Stude discussed the Chopped experience and his award-winning three courses with CultureMap. 

 "I tried to stay true to what I like to cook – Southeast Asian and Southwestern American flavors. I wanted to put three dishes out there that made sense together."

CultureMap: What attracted you to auditioning for and appearing on Chopped?

Jason Stude: I've wanted to compete on Chopped since I first saw it air on The Food Network in 2009. I like that the show is completely about cooking and is judged by chefs that I have a profound respect for. Also, in looking at the amount of time the show would take me away from my family and the restaurant, I appreciated it being shot in one day — one very long, crazy day.

CM: Is the experience as nerve-racking as it seems, or is that just good TV?

JS: Being on the show is as stressful as you would expect — maybe more. It's pretty nuts. It's real, and there are no second chances. The part that killed me was the amount of times they shot the cloche with Ted Allen's hand over it before it's actually lifted to reveal whose dish it is. The whole time you're just hoping your dish isn't on the chopping block. Yes, it's very stressful, but I think keeping the focus on the clock and solely about cooking in the same environment is precisely why it's a great show.

CM: How was the show different from what you expected?

JS: This was my first time to do a television show, so I didn't have many expectations on the process. The Food Network knows what they're doing, and I am grateful to have been there. All of the competing chefs and the judges were very cool. The only thing that actually surprised me was how cold it was in that room and that there was only one ice cream machine!

CM: Could you detail some of the dishes you made?

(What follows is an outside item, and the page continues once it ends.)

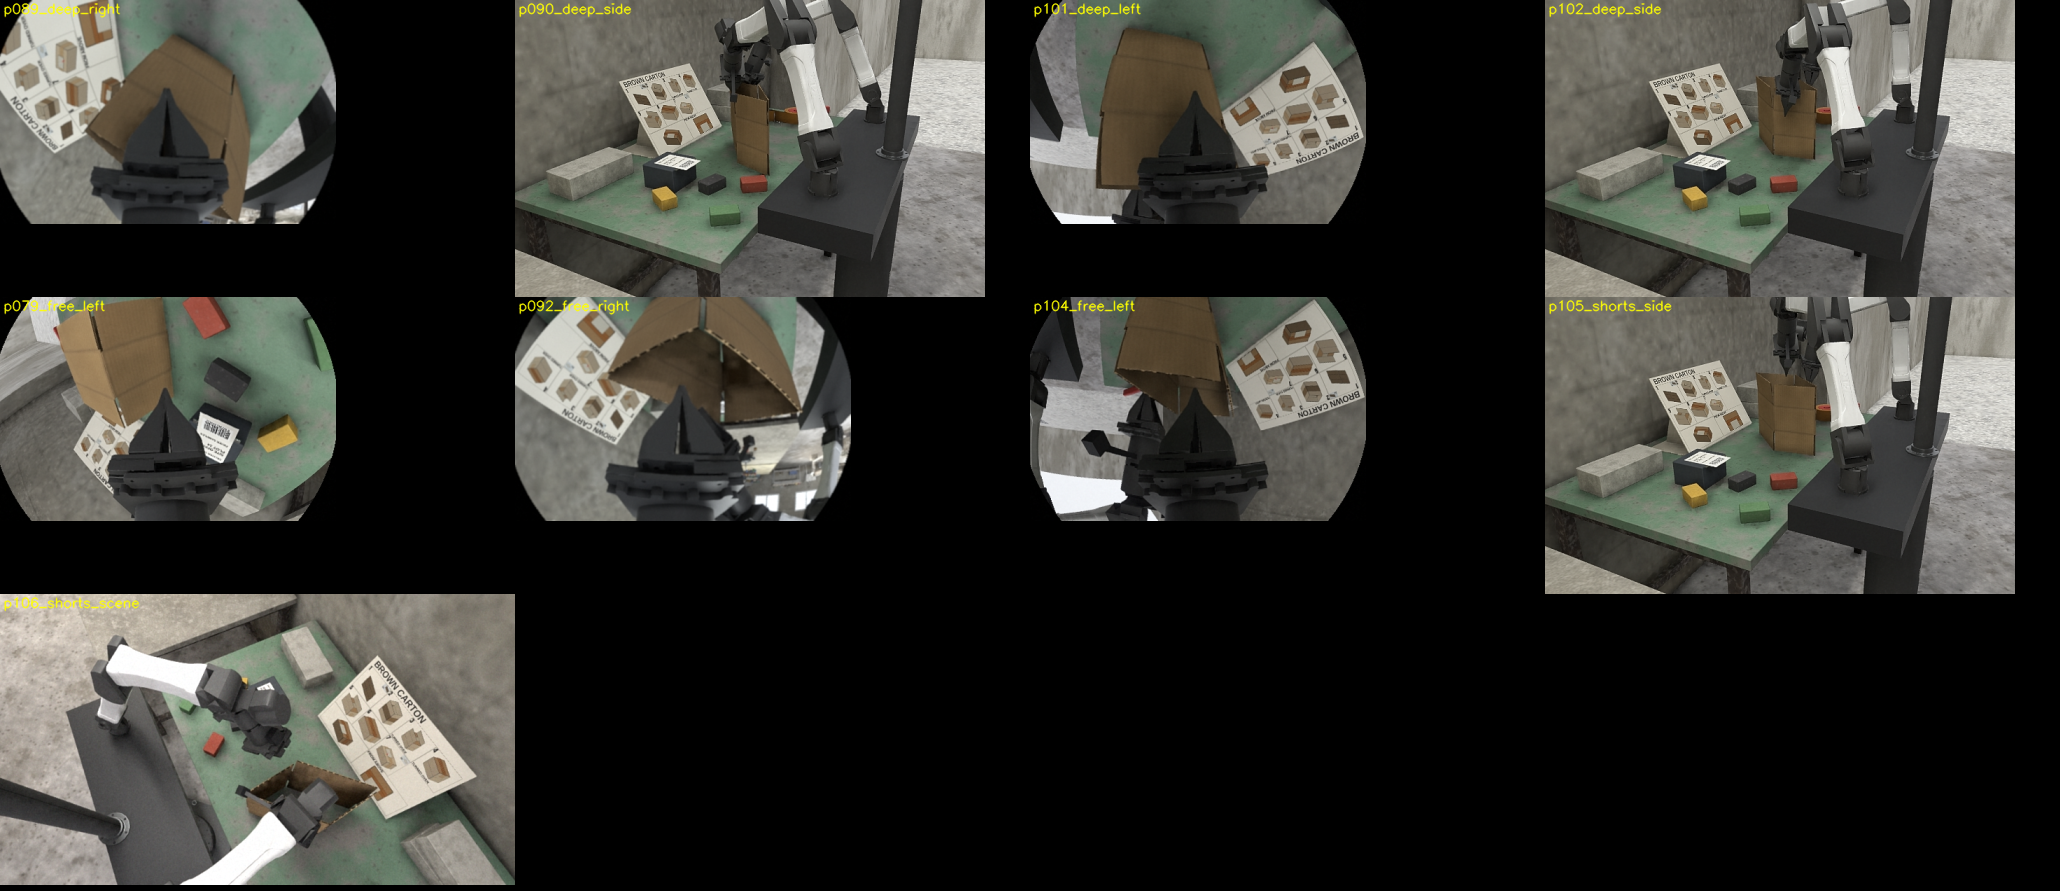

JS: Before setting out to do the show or even knowing what the theme of the show was — which by the way, you don't know any of it until you open your basket, roughly 20 seconds before you start cooking — I knew that I wanted to have a narrative. I tried to stay true to what I like to cook – Southeast Asian and Southwestern American flavors. I wanted to put three dishes out there that made sense together.

In the appetizer round I went with a broccoli soup with braised beef and a fortune cookie with mint gremolata. I did my best to make a cohesive flavor profile. For the entree round, I was thrown for a loop when I saw a giant block of German chocolate cake. What I came up with was a mole, and to tie the coconut flavor in the cake together, I made a potato puree with coconut milk and lemongrass. For dessert, I just did the best I could. I made a corn custard with sangria candied corn and a donut chip. Sounds crazy, but I was going for a visual of chips and queso.

CM: What were the inspirations behind these dishes?

JS: The only inspiration I had was to win. There is a very small amount of time to think, so you need to be true to flavors and techniques you know. It's not like at the restaurant where you evolve a dish or speak from a certain place, garden or season. You're just trying to get the job done as best as you can.

CM: What was one experience or new idea you took away from the show?

JS: Doing the show was a blast. I have a tremendous amount of respect for my competitors. We all agreed early in the morning that we were going to keep things positive and professional. It was great that everyone kept their cool. I'll be honest though, I had stress nightmares about the show for a couple of weeks after we filmed. I'm actually stressed out right now talking about it! But, it was a great time that I will always remember and be thankful for.